3. CONDITIONS TO OBLIGATION TO CLOSE.
(a) CONDITIONS TO OBLIGATION OF BUYER. The obligation of Buyer to
consummate the transactions to be performed by it in connection with the Closing
is subject to satisfaction of the following conditions:
(i) the representations and warranties set forth in Section
2(a) above shall be true and correct in all material respects at and as
of the Closing Date; and
(ii) there shall not be any injunction, judgment, order,
decree, ruling, or charge in effect preventing consummation of any of
the transactions contemplated by this Agreement;
Buyer may waive any condition specified in this Section 3(a) if it executes a
writing so stating at or prior to the Closing.
(b) CONDITIONS TO OBLIGATION OF SELLER. The obligation of Seller to
consummate the transactions to be performed by them in connection with the
Closing is subject to satisfaction of the following conditions:
(i) the representations and warranties set forth in
Section 2(b) above shall be true and correct in all
material respects at and as of the Closing Date;
(ii) Buyer shall have agreed to be bound by the terms of
the Standstill Agreement and shall have executed a
copy thereof; and
(iii) there shall not be any injunction, judgment, order,
decree, ruling, or charge in effect preventing
consummation of any of the transactions contemplated
by this Agreement;
Seller may waive any condition specified in this Section 3(b) if he executes a
writing so stating at or prior to the Closing.
4. MISCELLANEOUS.
(a) NO THIRD PARTY BENEFICIARIES. This Agreement shall not confer any
rights or remedies upon any person other than the Parties and their respective
successors and permitted assigns.
(b) ENTIRE AGREEMENT. This Agreement constitutes the entire agreement
among the Parties and supersedes any prior understandings, agreements, or
representations by or among the Parties, written or oral, to the extent they are
related in any way to the subject matter hereof.

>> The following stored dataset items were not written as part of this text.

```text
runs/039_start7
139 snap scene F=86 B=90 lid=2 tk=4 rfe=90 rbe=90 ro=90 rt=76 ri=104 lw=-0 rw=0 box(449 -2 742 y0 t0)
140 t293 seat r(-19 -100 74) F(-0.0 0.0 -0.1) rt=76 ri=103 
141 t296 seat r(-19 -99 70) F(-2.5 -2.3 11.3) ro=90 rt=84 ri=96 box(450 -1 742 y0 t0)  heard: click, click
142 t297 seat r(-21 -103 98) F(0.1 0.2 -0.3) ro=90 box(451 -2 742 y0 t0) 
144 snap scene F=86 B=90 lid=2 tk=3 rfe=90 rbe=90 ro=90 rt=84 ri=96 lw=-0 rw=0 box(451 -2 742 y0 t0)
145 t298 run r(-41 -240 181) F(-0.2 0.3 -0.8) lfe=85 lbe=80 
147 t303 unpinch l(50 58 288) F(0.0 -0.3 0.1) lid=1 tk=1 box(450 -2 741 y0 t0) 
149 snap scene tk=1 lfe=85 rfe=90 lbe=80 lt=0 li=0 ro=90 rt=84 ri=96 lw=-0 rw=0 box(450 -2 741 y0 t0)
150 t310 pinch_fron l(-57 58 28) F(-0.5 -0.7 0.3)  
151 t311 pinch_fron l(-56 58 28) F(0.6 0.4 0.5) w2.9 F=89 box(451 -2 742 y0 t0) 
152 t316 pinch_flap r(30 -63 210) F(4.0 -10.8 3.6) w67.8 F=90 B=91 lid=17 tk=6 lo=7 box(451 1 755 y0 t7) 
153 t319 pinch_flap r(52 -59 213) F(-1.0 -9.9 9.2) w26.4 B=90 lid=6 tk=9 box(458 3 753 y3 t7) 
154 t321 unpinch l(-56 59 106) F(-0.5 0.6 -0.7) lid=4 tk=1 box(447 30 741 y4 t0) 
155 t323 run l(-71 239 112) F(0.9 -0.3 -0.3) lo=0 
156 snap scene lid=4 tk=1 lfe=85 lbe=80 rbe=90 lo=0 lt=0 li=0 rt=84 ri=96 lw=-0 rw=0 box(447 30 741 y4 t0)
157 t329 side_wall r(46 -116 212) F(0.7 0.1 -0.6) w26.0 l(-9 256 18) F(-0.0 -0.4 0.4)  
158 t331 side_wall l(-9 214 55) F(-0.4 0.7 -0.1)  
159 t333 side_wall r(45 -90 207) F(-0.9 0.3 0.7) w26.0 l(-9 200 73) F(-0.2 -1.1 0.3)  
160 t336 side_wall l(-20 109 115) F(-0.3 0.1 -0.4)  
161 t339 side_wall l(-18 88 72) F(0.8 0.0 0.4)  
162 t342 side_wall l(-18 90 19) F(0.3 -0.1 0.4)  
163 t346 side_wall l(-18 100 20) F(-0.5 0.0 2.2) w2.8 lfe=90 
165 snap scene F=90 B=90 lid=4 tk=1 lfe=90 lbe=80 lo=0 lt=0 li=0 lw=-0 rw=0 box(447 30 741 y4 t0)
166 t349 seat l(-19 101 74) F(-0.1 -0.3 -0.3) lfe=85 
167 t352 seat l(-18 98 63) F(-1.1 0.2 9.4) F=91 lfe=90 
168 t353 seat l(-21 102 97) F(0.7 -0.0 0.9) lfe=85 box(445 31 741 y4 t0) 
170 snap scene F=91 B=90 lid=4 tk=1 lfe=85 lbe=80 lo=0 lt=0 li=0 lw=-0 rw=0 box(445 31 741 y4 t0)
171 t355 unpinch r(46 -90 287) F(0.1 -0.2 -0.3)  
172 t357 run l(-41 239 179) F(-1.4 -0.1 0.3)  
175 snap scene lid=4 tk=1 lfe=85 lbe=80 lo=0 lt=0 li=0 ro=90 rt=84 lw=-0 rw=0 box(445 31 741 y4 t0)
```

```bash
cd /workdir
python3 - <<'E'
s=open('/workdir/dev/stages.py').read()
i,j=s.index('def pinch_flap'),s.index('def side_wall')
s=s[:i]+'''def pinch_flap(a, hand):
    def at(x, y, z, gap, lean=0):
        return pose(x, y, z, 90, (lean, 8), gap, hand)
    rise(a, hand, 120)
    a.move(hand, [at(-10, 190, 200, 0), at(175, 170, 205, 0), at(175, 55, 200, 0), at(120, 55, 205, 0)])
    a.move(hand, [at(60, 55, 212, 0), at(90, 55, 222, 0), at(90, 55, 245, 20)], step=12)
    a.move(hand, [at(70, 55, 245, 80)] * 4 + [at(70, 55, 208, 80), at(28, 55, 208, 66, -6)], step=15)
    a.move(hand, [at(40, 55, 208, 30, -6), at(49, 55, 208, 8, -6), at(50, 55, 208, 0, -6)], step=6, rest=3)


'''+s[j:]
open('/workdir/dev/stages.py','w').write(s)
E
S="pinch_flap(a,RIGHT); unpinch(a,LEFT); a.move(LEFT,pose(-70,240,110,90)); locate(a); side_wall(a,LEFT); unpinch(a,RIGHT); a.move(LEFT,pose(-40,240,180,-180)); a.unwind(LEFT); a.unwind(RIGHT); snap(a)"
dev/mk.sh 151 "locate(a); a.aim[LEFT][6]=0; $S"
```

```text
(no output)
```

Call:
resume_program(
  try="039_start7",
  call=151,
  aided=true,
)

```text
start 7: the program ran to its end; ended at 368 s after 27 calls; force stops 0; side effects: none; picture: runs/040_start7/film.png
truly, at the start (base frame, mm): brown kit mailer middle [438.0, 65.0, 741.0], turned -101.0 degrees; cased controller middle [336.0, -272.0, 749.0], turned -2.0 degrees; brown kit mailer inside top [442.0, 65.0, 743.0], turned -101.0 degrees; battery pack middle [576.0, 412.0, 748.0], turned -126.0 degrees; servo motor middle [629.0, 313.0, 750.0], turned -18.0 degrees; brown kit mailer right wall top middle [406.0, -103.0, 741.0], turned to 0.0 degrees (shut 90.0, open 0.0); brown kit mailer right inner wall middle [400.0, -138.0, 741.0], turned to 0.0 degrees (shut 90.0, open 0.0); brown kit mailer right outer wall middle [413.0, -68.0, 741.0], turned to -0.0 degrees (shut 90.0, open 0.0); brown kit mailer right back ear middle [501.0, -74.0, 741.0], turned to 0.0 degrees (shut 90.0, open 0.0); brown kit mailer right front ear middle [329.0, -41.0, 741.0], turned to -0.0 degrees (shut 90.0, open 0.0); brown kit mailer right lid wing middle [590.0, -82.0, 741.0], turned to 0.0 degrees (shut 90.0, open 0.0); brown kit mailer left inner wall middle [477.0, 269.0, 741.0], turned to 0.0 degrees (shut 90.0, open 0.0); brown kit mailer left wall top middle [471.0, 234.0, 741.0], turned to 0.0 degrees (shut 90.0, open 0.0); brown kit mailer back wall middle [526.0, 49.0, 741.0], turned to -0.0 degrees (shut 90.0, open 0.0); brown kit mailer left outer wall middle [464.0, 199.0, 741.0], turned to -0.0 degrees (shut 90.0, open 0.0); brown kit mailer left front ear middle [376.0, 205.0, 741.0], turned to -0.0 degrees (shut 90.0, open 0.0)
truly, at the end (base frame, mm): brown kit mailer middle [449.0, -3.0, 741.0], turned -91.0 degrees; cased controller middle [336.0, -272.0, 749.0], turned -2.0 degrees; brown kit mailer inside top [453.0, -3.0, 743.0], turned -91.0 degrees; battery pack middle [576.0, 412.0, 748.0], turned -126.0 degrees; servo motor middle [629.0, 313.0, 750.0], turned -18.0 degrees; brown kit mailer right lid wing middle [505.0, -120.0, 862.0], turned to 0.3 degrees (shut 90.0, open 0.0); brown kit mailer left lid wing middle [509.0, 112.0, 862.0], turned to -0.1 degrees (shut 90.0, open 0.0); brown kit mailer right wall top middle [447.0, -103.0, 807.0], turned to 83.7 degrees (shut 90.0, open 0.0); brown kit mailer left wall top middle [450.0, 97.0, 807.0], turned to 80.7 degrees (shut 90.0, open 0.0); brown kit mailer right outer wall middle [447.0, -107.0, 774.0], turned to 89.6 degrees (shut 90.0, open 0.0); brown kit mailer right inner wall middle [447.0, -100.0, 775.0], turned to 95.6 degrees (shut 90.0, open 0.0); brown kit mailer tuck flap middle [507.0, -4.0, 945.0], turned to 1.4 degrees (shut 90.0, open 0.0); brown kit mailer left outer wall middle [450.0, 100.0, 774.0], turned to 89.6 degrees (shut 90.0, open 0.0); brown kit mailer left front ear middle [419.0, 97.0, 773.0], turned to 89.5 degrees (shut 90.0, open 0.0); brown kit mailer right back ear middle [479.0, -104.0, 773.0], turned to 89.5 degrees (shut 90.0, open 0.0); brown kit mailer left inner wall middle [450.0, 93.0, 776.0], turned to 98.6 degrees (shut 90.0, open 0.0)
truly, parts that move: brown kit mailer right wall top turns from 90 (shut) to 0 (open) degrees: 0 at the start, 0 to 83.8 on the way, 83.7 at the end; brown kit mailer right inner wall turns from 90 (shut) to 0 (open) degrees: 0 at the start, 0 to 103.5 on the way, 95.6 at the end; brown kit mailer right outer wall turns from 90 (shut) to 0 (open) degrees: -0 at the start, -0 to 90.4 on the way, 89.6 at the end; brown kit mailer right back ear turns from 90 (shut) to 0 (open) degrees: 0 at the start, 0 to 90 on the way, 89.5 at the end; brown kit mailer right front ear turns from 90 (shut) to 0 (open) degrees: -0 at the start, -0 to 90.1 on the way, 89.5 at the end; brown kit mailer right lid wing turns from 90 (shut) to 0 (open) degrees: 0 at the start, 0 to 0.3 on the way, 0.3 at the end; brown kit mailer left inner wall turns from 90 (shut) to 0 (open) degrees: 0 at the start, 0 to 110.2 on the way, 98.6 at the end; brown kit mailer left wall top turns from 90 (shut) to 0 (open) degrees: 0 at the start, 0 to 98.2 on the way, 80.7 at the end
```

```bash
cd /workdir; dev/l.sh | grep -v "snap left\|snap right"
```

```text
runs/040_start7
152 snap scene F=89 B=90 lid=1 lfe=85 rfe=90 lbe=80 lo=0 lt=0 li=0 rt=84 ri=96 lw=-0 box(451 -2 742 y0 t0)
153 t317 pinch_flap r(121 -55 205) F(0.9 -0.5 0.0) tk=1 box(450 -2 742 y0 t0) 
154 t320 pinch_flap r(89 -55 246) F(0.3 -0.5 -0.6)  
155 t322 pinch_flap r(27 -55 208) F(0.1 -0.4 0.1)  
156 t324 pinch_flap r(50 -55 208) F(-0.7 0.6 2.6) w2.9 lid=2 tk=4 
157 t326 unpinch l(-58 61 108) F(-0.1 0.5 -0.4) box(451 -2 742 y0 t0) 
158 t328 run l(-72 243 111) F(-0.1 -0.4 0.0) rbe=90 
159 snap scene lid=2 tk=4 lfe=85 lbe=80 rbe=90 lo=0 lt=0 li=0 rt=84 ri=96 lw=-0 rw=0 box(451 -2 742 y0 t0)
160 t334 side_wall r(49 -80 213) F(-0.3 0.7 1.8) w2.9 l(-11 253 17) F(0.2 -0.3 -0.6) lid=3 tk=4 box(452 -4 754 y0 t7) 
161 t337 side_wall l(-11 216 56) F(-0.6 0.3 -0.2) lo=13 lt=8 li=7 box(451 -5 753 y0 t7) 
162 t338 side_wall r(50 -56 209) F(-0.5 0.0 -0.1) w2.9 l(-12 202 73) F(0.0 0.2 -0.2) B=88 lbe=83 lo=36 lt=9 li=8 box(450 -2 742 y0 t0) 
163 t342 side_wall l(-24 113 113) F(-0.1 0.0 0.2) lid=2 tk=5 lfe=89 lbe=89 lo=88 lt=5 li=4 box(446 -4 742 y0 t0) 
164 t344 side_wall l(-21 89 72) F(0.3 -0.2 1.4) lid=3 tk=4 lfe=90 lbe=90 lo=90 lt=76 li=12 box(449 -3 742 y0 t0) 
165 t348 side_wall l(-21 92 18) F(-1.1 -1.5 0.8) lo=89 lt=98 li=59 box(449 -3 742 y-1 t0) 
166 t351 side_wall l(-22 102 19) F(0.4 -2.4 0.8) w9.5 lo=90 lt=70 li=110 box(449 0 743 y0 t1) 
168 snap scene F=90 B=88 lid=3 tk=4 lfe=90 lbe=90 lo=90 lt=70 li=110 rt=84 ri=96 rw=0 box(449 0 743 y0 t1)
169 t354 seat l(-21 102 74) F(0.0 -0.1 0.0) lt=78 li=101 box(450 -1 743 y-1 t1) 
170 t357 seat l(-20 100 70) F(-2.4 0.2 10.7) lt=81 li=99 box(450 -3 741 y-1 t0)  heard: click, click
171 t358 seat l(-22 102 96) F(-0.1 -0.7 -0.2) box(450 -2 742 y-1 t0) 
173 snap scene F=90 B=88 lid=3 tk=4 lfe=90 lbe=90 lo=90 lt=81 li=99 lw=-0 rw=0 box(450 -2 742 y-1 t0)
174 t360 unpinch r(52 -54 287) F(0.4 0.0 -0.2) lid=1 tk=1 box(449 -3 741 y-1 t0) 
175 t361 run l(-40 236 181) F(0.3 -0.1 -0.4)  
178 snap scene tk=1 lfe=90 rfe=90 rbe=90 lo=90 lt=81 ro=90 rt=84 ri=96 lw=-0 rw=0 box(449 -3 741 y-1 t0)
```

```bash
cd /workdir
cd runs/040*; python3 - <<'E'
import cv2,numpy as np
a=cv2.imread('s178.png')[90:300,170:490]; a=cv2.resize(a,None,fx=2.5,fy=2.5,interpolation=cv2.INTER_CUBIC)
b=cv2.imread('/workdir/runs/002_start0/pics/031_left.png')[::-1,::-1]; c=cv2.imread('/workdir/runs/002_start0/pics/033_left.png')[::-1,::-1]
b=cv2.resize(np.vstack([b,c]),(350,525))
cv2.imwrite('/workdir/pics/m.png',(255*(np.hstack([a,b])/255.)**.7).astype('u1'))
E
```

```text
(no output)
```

(c) SUCCESSION AND ASSIGNMENT. This Agreement shall be binding upon and
inure to the benefit of the Parties named herein and their respective successors
and permitted assigns.
(d) COUNTERPARTS. This Agreement may be executed in one or more
counterparts, each of which shall be deemed an original but all of which
together will constitute one and the same instrument.
(e) HEADINGS. The section headings contained in this Agreement are
inserted for convenience only and shall not affect in any way the meaning or
interpretation of this Agreement.
(f) GOVERNING LAW. THIS AGREEMENT SHALL BE GOVERNED BY AND CONSTRUED IN
ACCORDANCE WITH THE DOMESTIC LAWS OF THE STATE OF TEXAS WITHOUT GIVING EFFECT TO
ANY CHOICE OR CONFLICT OF LAW PROVISION OR RULE (WHETHER OF THE STATE OF TEXAS
OR ANY OTHER JURISDICTION) THAT WOULD CAUSE THE APPLICATION OF THE LAWS OF ANY
JURISDICTION OTHER THAN THE STATE OF TEXAS.
(g) AMENDMENTS AND WAIVERS. No amendment of any provision of this
Agreement shall be valid unless the same shall be in writing and signed by Buyer
and Seller. No waiver by any Party of any default, misrepresentation, or breach
of warranty or covenant hereunder, whether intentional or not, shall be deemed
to extend to any prior or subsequent default, misrepresentation, or breach of
warranty or covenant hereunder or affect in any way any rights arising by virtue
of any prior or subsequent such occurrence.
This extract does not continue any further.